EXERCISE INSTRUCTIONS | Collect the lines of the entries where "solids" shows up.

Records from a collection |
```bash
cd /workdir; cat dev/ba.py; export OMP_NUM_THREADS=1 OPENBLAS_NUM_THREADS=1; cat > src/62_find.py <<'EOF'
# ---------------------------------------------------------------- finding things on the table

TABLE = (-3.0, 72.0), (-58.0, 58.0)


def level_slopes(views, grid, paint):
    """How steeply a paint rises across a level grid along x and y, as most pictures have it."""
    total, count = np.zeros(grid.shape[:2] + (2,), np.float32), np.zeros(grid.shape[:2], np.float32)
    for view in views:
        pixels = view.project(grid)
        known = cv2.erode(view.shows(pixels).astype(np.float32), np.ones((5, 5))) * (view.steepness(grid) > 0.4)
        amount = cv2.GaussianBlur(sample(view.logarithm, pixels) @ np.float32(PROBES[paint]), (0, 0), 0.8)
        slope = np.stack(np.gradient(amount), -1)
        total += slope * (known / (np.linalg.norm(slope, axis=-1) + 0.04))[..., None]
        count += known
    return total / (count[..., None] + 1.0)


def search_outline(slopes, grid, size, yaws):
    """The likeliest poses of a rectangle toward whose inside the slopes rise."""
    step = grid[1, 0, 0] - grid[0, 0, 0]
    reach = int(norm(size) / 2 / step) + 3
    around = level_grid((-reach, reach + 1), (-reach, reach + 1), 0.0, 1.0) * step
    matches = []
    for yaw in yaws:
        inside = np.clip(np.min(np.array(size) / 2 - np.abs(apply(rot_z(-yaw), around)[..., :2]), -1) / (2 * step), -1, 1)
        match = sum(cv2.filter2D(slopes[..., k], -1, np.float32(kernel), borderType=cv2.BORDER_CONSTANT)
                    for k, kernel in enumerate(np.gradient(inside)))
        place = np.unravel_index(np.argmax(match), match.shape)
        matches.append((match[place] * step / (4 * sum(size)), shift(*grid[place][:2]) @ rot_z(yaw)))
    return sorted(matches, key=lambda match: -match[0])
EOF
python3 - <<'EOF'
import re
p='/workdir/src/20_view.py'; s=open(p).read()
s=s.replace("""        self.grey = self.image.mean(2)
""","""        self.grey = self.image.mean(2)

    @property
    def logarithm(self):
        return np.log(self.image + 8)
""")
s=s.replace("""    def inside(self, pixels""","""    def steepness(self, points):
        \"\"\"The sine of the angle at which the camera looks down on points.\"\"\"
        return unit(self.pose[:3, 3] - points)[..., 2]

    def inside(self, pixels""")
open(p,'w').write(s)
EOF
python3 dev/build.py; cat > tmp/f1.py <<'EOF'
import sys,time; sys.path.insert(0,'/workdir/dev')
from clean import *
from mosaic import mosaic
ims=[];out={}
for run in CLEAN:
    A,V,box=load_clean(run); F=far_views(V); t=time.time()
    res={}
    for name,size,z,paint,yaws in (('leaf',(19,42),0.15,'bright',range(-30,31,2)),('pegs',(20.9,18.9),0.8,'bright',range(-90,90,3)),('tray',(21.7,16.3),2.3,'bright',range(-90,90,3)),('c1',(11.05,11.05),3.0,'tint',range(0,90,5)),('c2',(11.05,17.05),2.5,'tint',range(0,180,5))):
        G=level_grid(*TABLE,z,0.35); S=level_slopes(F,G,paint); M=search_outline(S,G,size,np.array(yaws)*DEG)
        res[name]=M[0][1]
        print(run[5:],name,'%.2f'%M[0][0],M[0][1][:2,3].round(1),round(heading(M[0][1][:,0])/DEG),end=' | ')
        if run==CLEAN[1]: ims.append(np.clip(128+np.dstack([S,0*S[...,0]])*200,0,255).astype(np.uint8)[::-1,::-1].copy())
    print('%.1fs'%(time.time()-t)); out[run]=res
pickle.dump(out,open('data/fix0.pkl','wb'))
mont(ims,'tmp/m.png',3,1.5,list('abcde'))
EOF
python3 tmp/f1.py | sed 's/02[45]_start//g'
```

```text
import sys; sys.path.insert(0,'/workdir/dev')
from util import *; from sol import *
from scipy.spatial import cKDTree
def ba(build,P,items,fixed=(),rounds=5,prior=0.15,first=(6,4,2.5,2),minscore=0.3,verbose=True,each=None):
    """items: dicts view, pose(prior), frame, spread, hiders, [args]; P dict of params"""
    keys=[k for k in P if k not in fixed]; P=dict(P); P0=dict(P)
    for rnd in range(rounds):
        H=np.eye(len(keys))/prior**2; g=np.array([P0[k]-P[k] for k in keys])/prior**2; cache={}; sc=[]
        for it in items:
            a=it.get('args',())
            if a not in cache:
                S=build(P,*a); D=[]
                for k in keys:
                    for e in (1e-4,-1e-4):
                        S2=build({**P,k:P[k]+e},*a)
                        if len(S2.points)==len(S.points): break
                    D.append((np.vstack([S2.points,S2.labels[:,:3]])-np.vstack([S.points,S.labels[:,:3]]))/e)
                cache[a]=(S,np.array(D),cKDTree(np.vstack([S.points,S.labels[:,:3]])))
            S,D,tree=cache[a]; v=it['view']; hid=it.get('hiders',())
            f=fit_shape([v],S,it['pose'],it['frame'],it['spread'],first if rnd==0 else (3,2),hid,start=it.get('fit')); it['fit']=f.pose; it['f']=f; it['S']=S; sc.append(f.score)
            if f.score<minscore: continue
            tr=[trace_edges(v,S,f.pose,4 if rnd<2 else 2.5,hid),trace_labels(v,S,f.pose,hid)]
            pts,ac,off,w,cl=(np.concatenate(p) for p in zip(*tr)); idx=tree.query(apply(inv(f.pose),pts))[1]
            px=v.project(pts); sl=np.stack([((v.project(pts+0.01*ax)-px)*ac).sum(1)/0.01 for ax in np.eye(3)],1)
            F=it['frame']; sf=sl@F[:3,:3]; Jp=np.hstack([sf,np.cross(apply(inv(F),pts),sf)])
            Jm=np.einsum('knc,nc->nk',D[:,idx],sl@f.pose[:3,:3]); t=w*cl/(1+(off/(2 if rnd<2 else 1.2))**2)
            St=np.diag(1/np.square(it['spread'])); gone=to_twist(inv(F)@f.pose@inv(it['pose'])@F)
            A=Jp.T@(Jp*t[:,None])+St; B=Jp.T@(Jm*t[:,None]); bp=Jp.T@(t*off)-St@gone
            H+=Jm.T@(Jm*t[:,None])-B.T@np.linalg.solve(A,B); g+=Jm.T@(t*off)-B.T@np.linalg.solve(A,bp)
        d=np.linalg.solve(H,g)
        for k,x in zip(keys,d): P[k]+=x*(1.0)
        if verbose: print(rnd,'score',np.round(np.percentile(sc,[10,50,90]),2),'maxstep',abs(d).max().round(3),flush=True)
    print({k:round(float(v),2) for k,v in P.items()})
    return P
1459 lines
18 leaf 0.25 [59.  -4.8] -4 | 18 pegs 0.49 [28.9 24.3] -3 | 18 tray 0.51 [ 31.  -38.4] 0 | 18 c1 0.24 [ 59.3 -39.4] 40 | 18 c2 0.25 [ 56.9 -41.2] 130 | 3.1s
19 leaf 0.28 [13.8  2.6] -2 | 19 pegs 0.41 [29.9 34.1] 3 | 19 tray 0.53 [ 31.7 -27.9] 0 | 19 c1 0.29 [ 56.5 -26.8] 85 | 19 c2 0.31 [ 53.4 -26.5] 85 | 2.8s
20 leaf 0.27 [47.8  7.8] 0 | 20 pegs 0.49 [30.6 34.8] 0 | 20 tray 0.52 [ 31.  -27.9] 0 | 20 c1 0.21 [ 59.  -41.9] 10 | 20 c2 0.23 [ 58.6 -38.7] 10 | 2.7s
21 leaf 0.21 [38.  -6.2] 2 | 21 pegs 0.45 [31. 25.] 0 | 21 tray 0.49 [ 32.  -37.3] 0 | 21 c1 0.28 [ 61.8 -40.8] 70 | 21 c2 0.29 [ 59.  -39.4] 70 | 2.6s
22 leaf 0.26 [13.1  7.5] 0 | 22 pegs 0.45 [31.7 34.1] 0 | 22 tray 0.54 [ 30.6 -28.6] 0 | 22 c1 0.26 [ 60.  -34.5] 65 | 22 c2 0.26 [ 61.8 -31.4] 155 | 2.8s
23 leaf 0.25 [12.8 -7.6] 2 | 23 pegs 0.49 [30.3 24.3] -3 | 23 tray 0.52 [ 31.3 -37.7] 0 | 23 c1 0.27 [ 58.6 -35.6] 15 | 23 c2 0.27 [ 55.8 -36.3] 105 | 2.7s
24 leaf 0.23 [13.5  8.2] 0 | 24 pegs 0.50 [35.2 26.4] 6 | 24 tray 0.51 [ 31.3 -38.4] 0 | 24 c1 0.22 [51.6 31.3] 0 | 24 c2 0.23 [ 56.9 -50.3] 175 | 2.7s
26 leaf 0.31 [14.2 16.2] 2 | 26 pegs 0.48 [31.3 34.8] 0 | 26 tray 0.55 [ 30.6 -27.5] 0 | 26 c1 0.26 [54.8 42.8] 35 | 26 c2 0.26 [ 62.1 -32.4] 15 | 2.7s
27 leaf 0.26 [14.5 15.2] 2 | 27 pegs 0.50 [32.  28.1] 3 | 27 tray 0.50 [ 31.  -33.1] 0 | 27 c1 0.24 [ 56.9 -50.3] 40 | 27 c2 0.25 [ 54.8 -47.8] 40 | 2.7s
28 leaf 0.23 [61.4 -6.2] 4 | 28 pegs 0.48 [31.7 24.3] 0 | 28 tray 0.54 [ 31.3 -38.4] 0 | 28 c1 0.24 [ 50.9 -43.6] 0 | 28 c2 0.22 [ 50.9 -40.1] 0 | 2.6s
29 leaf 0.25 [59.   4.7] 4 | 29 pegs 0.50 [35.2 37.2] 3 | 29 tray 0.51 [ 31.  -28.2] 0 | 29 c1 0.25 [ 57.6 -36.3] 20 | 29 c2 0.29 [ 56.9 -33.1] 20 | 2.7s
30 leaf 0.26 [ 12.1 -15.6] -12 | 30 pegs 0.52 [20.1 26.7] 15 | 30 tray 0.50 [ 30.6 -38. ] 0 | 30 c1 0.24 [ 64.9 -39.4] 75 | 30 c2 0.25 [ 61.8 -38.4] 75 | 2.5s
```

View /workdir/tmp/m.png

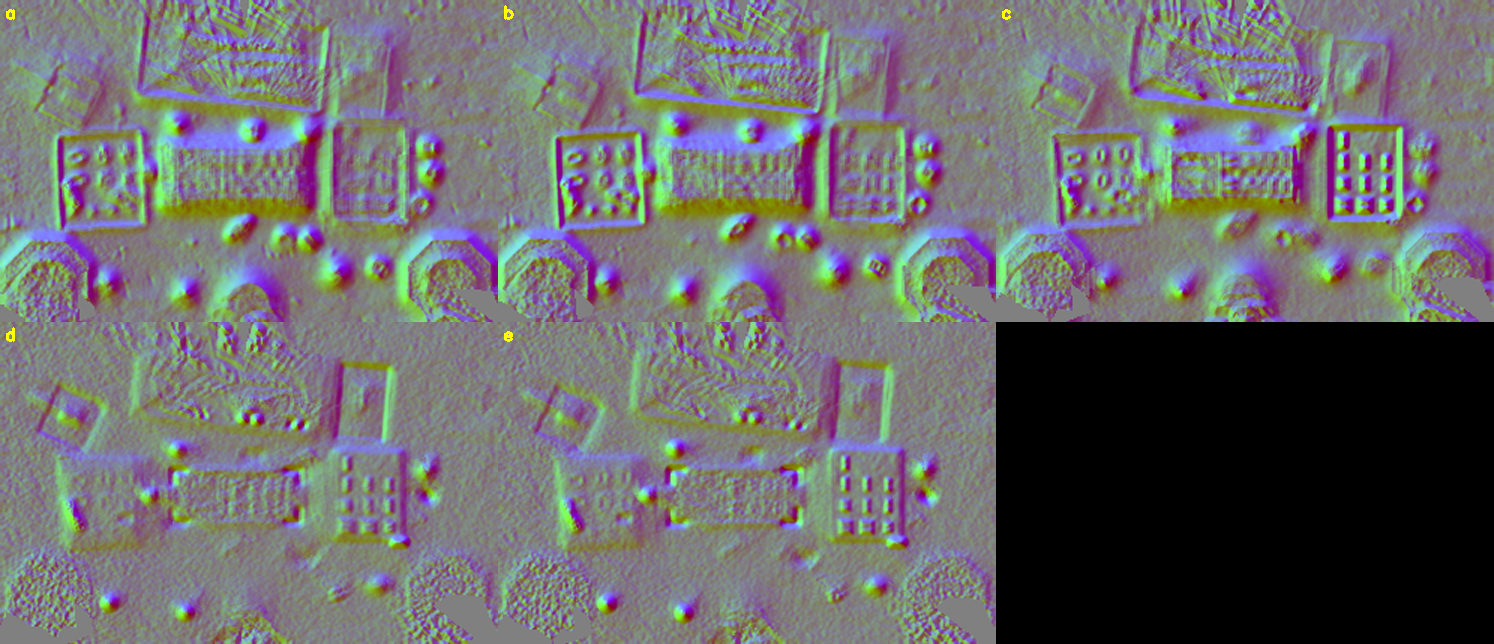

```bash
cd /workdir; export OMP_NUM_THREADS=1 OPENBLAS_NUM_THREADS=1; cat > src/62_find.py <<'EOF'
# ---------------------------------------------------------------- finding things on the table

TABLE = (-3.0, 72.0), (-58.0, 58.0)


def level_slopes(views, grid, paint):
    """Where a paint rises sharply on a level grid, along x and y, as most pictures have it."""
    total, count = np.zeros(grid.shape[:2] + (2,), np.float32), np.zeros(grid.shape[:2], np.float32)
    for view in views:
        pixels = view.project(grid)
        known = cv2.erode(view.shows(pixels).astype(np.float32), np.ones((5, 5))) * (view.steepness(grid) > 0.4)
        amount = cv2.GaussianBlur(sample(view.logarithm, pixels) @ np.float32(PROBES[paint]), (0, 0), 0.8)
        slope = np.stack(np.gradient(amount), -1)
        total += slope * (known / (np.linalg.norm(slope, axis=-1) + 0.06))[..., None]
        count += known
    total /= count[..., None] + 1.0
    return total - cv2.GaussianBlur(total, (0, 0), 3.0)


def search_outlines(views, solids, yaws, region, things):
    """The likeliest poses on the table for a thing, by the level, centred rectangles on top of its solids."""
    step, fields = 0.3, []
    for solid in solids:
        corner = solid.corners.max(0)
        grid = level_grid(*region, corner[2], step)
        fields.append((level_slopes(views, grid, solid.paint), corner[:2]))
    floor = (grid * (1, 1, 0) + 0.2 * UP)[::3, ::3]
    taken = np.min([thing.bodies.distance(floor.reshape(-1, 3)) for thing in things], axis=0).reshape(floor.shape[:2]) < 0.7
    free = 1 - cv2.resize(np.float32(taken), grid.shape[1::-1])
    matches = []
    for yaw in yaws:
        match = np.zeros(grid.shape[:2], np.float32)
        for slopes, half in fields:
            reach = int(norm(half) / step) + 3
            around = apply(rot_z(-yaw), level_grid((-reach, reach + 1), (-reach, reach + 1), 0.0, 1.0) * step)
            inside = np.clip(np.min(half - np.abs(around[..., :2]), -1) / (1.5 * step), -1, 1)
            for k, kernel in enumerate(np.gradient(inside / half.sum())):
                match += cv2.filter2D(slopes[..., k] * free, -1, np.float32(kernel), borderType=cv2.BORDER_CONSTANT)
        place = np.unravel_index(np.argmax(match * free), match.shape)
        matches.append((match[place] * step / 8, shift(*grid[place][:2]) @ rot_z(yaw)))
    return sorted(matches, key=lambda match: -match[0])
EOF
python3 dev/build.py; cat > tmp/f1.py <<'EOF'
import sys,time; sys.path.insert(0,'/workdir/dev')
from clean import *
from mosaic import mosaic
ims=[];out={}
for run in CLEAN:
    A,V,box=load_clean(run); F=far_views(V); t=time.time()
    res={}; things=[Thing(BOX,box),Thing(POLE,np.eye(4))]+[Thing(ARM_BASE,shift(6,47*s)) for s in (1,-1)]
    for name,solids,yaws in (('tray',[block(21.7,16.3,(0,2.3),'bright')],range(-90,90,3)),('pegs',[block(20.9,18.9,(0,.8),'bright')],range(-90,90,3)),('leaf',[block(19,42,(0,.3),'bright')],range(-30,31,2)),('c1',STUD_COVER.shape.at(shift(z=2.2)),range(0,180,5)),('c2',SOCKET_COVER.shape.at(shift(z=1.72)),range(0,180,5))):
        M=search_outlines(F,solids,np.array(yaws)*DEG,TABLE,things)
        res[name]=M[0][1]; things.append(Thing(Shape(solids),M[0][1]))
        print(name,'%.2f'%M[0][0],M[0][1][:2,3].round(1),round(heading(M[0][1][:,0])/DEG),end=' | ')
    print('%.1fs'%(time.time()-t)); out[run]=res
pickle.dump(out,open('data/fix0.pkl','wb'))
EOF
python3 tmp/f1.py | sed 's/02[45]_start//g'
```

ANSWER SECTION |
def search_outlines(views, solids, yaws, region, things):
    """The likeliest poses on the table for a thing, by the level, centred rectangles on top of its solids."""
    for solid in solids:
    for name,solids,yaws in (('tray',[block(21.7,16.3,(0,2.3),'bright')],range(-90,90,3)),('pegs',[block(20.9,18.9,(0,.8),'bright')],range(-90,90,3)),('leaf',[block(19,42,(0,.3),'bright')],range(-30,31,2)),('c1',STUD_COVER.shape.at(shift(z=2.2)),range(0,180,5)),('c2',SOCKET_COVER.shape.at(shift(z=1.72)),range(0,180,5))):
        M=search_outlines(F,solids,np.array(yaws)*DEG,TABLE,things)
        res[name]=M[0][1]; things.append(Thing(Shape(solids),M[0][1]))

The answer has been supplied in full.